National Integration & Nation-Building

  • Language is both a cultural resource and a potential fault line.
  • Editorial stresses that the challenge is to:
    • Give every language its rightful place in administration and public sphere.
    • Avoid hostilities between communities.
  • Nation-building requires dialogue, not dominance.
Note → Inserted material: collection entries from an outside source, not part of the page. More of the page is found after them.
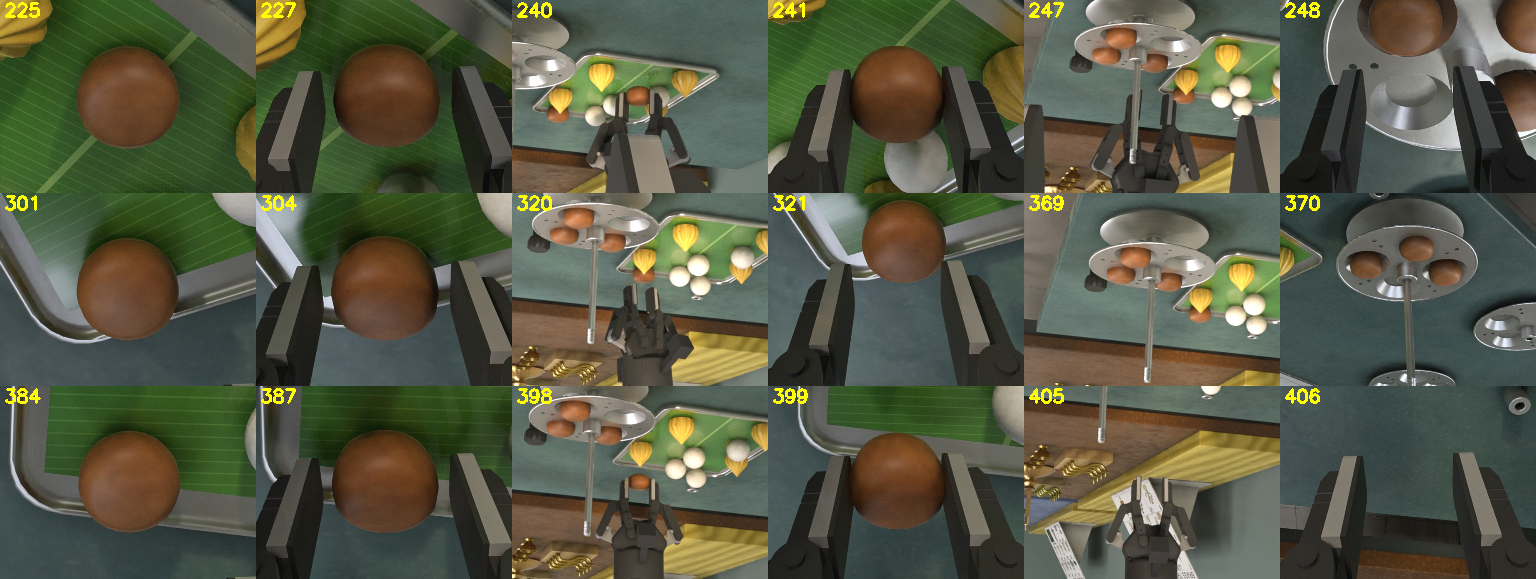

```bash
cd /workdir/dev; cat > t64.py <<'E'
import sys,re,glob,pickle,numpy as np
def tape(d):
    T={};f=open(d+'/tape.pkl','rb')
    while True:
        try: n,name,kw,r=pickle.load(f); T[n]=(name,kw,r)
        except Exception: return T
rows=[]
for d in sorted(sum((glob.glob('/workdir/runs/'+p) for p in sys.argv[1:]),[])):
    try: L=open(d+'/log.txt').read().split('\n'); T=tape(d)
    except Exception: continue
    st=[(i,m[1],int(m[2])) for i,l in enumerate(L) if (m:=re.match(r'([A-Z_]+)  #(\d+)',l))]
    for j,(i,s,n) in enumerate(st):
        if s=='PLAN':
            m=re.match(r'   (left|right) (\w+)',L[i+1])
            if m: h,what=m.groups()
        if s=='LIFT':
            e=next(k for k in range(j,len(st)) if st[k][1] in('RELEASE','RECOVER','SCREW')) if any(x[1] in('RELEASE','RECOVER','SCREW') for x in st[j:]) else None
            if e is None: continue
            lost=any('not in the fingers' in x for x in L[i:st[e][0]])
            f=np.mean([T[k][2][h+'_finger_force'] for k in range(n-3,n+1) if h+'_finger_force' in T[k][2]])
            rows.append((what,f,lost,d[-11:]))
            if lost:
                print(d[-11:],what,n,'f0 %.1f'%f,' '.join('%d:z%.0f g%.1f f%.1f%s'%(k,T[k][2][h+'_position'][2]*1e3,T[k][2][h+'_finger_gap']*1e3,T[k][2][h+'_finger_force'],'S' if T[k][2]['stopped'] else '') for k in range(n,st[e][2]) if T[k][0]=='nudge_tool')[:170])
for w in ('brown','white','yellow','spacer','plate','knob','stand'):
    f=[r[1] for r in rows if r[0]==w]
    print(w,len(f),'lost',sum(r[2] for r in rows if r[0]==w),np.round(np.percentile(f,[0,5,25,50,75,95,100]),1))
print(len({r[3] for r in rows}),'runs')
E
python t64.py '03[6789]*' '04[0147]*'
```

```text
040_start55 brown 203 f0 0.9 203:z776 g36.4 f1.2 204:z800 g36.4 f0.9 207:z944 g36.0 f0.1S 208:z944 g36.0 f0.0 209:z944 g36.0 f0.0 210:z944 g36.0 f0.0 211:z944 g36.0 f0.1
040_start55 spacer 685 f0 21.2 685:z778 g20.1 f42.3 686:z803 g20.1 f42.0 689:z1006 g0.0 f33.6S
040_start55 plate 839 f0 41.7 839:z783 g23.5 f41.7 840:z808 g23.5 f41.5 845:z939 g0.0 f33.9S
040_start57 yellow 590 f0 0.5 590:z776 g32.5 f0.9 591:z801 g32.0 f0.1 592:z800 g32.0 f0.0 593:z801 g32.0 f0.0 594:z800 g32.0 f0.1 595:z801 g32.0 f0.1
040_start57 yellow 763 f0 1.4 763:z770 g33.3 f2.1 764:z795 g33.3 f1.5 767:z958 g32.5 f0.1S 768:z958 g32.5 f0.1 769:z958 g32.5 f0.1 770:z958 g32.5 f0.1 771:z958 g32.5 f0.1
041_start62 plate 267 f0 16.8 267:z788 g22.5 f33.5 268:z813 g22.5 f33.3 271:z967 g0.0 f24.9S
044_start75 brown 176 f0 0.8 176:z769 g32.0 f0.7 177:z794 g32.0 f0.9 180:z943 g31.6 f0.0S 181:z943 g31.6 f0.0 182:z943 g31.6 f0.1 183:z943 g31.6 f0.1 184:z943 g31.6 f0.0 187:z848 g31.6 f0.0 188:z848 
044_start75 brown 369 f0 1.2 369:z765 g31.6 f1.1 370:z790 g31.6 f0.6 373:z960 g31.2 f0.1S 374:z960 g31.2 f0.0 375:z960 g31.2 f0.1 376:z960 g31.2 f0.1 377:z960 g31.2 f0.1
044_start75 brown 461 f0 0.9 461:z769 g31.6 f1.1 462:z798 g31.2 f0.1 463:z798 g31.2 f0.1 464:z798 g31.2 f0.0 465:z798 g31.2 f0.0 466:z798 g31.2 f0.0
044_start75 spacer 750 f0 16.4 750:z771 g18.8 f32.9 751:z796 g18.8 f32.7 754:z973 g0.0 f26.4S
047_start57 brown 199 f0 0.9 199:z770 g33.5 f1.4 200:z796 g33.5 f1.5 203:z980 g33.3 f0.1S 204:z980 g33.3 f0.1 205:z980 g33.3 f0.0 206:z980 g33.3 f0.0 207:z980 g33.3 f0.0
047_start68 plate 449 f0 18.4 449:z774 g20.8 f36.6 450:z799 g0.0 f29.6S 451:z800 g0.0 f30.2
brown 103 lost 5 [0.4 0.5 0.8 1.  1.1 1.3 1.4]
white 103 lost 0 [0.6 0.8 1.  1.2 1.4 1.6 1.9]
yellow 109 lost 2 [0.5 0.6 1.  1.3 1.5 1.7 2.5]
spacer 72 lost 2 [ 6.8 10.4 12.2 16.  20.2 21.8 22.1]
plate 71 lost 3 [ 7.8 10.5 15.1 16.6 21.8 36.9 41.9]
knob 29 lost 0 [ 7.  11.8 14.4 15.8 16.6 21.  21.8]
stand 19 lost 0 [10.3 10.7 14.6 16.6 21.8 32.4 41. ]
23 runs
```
Institutional Mechanisms Highlighted

  • Inter-State Council
    • Intended forum for resolving Centre–State and inter-State disputes.
    • Currently dormant and underutilised.
    • Editorial calls for strengthening its authority and role in language-related disputes.

Criticisms

  • Misinterpretation risk: Language laws easily politicised beyond text.
  • Centres inconsistency: Claims to promote all Indian languages but delays State legislation.
  • Dormant federal forums: Lack of structured dialogue escalates disputes to political arenas.
  • Hindi-centrism anxiety: Fear of “one-language cultural agenda” persists among non-Hindi States.

Way Forward 

  • Good-faith dialogue among linguistic groups at State and national levels.
  • Revitalise the Inter-State Council as a neutral mediator.
  • Transparent communication by States on minority safeguards in language laws.
  • Reinforce constitutional offices like Special Officer for Linguistic Minorities.
  • National language policy must be plural, not hierarchical, aligning with cultural federalism.

Prelims Pointers

  • States derive power to adopt official language from Article 345.
  • Linguistic minority protections are constitutionally guaranteed (Arts. 347, 350A, 350B).
  • Supreme Court has held that State Bills cannot be kept pending indefinitely by the Centre.
  • Inter-State Council is under Article 263.